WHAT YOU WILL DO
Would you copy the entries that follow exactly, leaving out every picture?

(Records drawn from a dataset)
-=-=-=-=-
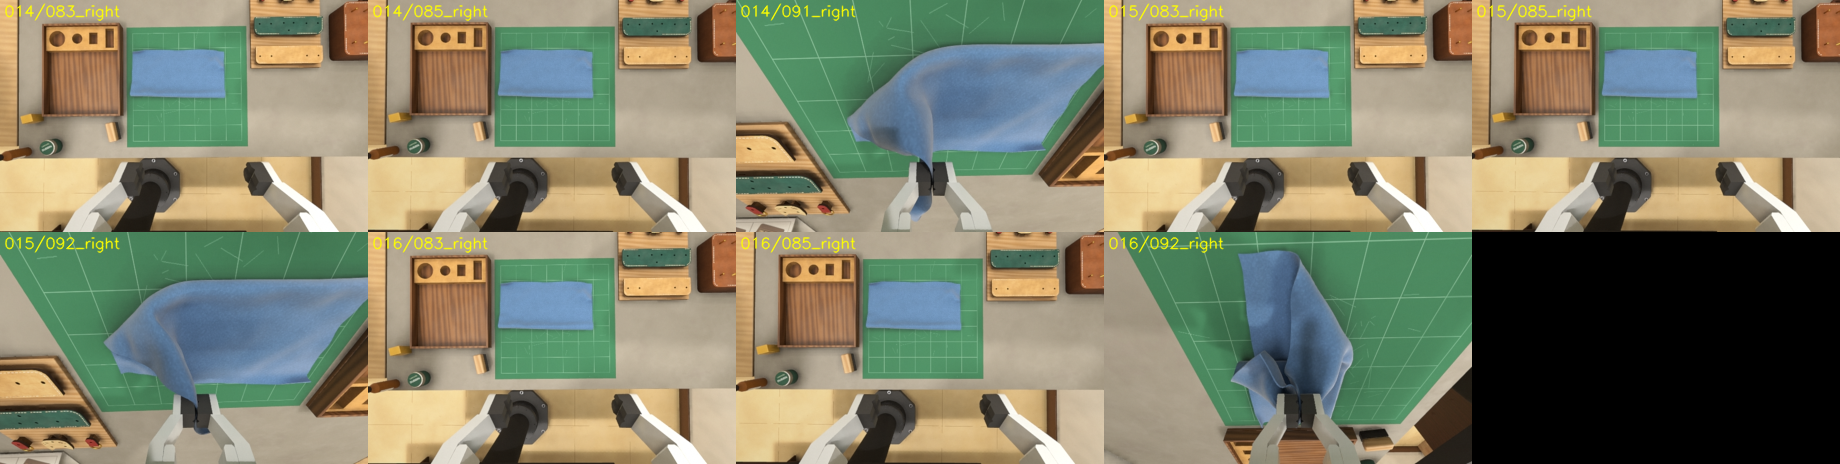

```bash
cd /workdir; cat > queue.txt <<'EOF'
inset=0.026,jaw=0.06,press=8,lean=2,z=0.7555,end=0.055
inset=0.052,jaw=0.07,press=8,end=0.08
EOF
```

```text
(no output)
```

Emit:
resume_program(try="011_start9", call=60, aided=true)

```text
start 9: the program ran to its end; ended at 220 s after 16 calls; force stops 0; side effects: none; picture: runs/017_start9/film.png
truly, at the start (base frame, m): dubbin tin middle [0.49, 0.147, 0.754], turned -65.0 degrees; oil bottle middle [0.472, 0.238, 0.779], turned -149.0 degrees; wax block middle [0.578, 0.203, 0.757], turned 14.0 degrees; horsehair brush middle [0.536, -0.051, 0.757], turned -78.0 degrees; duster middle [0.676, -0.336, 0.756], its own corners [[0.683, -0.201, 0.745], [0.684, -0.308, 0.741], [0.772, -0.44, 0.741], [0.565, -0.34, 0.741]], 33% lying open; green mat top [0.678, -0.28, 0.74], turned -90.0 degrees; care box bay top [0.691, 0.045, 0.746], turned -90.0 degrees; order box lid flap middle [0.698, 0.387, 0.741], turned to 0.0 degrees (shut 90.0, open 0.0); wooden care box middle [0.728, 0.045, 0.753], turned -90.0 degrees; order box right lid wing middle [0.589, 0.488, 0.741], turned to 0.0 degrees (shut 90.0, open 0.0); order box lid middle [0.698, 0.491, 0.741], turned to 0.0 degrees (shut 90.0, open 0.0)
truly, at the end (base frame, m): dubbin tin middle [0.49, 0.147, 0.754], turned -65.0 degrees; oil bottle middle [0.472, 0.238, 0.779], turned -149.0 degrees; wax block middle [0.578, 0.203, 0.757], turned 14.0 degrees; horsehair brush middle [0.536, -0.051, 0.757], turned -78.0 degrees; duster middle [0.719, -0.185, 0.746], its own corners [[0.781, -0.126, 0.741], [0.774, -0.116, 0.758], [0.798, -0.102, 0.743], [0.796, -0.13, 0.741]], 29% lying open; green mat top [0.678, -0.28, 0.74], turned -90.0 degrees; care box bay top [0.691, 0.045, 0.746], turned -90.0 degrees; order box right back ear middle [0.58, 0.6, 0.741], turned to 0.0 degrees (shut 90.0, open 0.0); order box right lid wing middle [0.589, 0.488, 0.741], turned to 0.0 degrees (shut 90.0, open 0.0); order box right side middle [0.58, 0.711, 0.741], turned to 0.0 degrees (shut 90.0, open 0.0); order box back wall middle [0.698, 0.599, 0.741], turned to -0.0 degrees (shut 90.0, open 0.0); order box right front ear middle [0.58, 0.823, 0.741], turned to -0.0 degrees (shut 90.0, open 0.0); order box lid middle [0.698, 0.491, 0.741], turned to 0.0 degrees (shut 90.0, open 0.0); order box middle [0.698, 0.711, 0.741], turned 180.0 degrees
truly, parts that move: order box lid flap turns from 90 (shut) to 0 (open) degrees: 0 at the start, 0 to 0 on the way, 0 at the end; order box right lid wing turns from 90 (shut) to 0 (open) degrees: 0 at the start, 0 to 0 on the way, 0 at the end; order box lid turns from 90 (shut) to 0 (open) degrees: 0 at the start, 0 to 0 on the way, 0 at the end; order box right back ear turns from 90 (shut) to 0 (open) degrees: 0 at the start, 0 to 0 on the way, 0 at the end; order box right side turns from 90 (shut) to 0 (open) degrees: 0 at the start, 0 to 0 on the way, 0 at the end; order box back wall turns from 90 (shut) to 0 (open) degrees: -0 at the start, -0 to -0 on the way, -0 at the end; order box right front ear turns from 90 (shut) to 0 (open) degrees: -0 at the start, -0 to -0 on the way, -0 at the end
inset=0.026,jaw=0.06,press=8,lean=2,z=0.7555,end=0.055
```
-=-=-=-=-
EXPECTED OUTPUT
```bash
cd /workdir; cat > queue.txt <<'EOF'
inset=0.026,jaw=0.06,press=8,lean=2,z=0.7555,end=0.055
inset=0.052,jaw=0.07,press=8,end=0.08
EOF
```

```text
(no output)
```

Emit:
resume_program(try="011_start9", call=60, aided=true)

```text
start 9: the program ran to its end; ended at 220 s after 16 calls; force stops 0; side effects: none; picture: runs/017_start9/film.png
truly, at the start (base frame, m): dubbin tin middle [0.49, 0.147, 0.754], turned -65.0 degrees; oil bottle middle [0.472, 0.238, 0.779], turned -149.0 degrees; wax block middle [0.578, 0.203, 0.757], turned 14.0 degrees; horsehair brush middle [0.536, -0.051, 0.757], turned -78.0 degrees; duster middle [0.676, -0.336, 0.756], its own corners [[0.683, -0.201, 0.745], [0.684, -0.308, 0.741], [0.772, -0.44, 0.741], [0.565, -0.34, 0.741]], 33% lying open; green mat top [0.678, -0.28, 0.74], turned -90.0 degrees; care box bay top [0.691, 0.045, 0.746], turned -90.0 degrees; order box lid flap middle [0.698, 0.387, 0.741], turned to 0.0 degrees (shut 90.0, open 0.0); wooden care box middle [0.728, 0.045, 0.753], turned -90.0 degrees; order box right lid wing middle [0.589, 0.488, 0.741], turned to 0.0 degrees (shut 90.0, open 0.0); order box lid middle [0.698, 0.491, 0.741], turned to 0.0 degrees (shut 90.0, open 0.0)
truly, at the end (base frame, m): dubbin tin middle [0.49, 0.147, 0.754], turned -65.0 degrees; oil bottle middle [0.472, 0.238, 0.779], turned -149.0 degrees; wax block middle [0.578, 0.203, 0.757], turned 14.0 degrees; horsehair brush middle [0.536, -0.051, 0.757], turned -78.0 degrees; duster middle [0.719, -0.185, 0.746], its own corners [[0.781, -0.126, 0.741], [0.774, -0.116, 0.758], [0.798, -0.102, 0.743], [0.796, -0.13, 0.741]], 29% lying open; green mat top [0.678, -0.28, 0.74], turned -90.0 degrees; care box bay top [0.691, 0.045, 0.746], turned -90.0 degrees; order box right back ear middle [0.58, 0.6, 0.741], turned to 0.0 degrees (shut 90.0, open 0.0); order box right lid wing middle [0.589, 0.488, 0.741], turned to 0.0 degrees (shut 90.0, open 0.0); order box right side middle [0.58, 0.711, 0.741], turned to 0.0 degrees (shut 90.0, open 0.0); order box back wall middle [0.698, 0.599, 0.741], turned to -0.0 degrees (shut 90.0, open 0.0); order box right front ear middle [0.58, 0.823, 0.741], turned to -0.0 degrees (shut 90.0, open 0.0); order box lid middle [0.698, 0.491, 0.741], turned to 0.0 degrees (shut 90.0, open 0.0); order box middle [0.698, 0.711, 0.741], turned 180.0 degrees
truly, parts that move: order box lid flap turns from 90 (shut) to 0 (open) degrees: 0 at the start, 0 to 0 on the way, 0 at the end; order box right lid wing turns from 90 (shut) to 0 (open) degrees: 0 at the start, 0 to 0 on the way, 0 at the end; order box lid turns from 90 (shut) to 0 (open) degrees: 0 at the start, 0 to 0 on the way, 0 at the end; order box right back ear turns from 90 (shut) to 0 (open) degrees: 0 at the start, 0 to 0 on the way, 0 at the end; order box right side turns from 90 (shut) to 0 (open) degrees: 0 at the start, 0 to 0 on the way, 0 at the end; order box back wall turns from 90 (shut) to 0 (open) degrees: -0 at the start, -0 to -0 on the way, -0 at the end; order box right front ear turns from 90 (shut) to 0 (open) degrees: -0 at the start, -0 to -0 on the way, -0 at the end
inset=0.026,jaw=0.06,press=8,lean=2,z=0.7555,end=0.055
```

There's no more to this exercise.